И вот, спустя неделю или больше, приняв последний контрастный душ, умывшись на балконе хрустящим снегом, я с неимоверной энергией снова хватал свою тетрадь, возбуждено листал дорогие сердцу страницы, но порой и двух часов очумелого писева не проходило, как снова на столе протяжно квакала лягушка. Бодрый голос весело рокотал:
— Привет! Это я!! Я приехал!!!
Увы, отказ к положительным результатам не приводил. Да, мне удавалось отшить очередного убийцу, но после я уже и сам не находил себе места. О работе и речи быть не могло, все мои мысли поглощал образ моего двойника, который в эти самые минуты уже брился, мурлыча, перед зеркалом, принимал душ и одевался с подобающей изысканностью, затем сидел в ЦДЛ, вел жаркий спор, потрясая щепотью, видя сквозь эту щепоть, похожую на кошачий след в снегу — некое туманное лицо в обрамлении пушистых волос, затем, пользуюсь свободой пьяного сновидения, уже сидел за столиком, мурлыча с этой неожиданной милашкой, а ночью страстно еб ее упругое тело.

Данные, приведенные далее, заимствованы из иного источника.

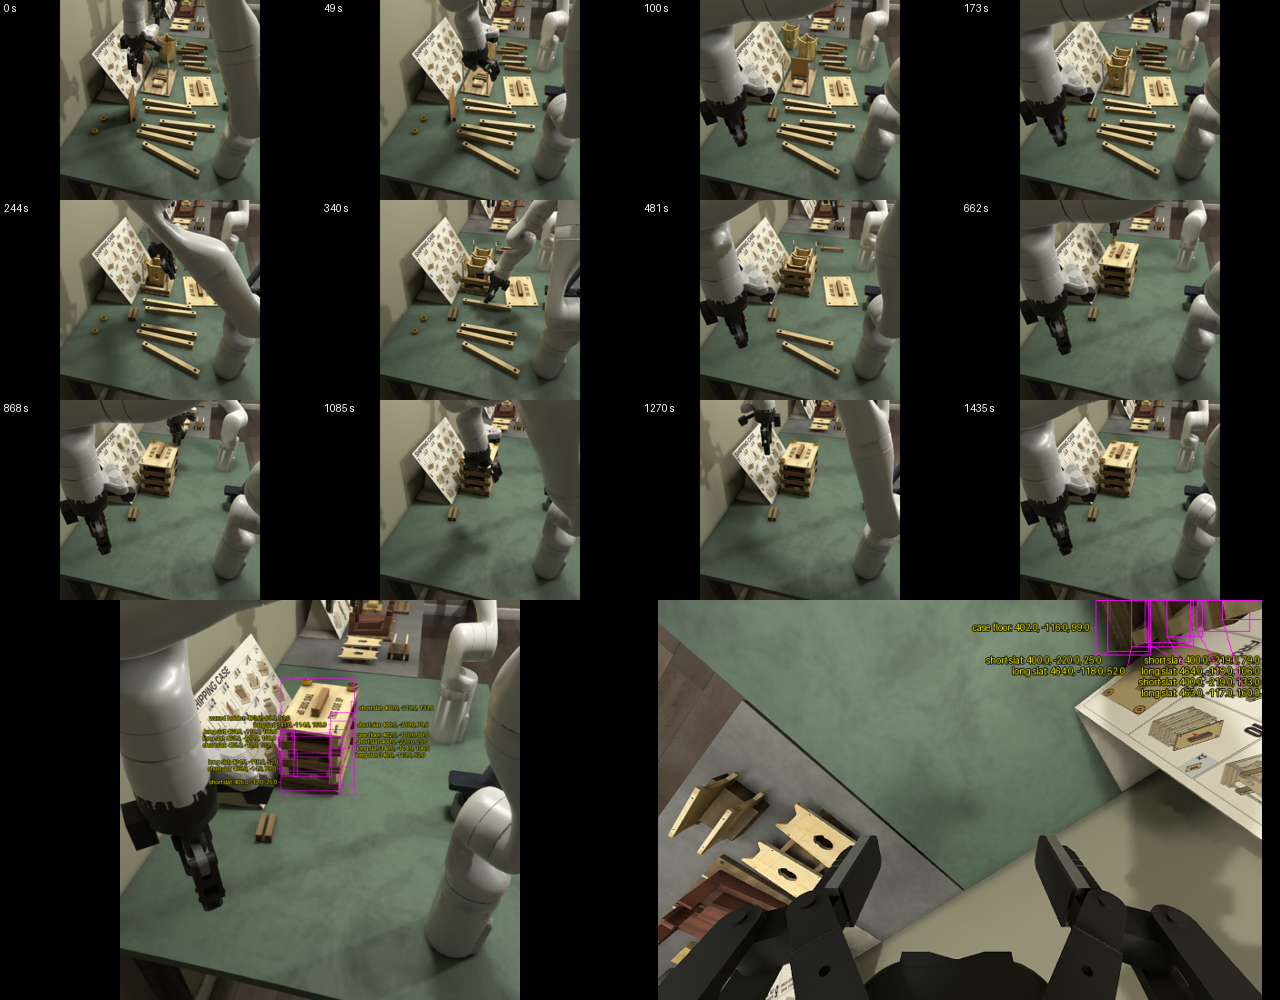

Как же мне было тоскливо и гадко, что вместо того, чтобы срывать пышные цветы жизни в ботаническом саду времени, я должен был сидеть здесь, за столом, и кропать, кропать, кропать…
Я шатался из комнаты в комнату, затем все же вылетал в магазин — пулей, пущенной и черного ствола своего искусственного одиночества. Я брал водки, много водки и бутылку вина на завтра и начинал одинокое пьянство, и на следующее утро мой двойник возвращался и, криво усмехнувшись, соединялся со мной реальным, будто ложась в постель после ночи бесшабашного буршества, и дальнейший наш путь был уже общим: винное похмеление перерастало в новое пьянство. Так зачем, спрашивается, отказал во встрече старому дружку? Не лучше ли было и вправду пожить день-другой в качестве обыкновенного смертного, которого ничуть не мучит вопрос: а что он сотворил сегодня, не зря ли он прожил сегодняшний день?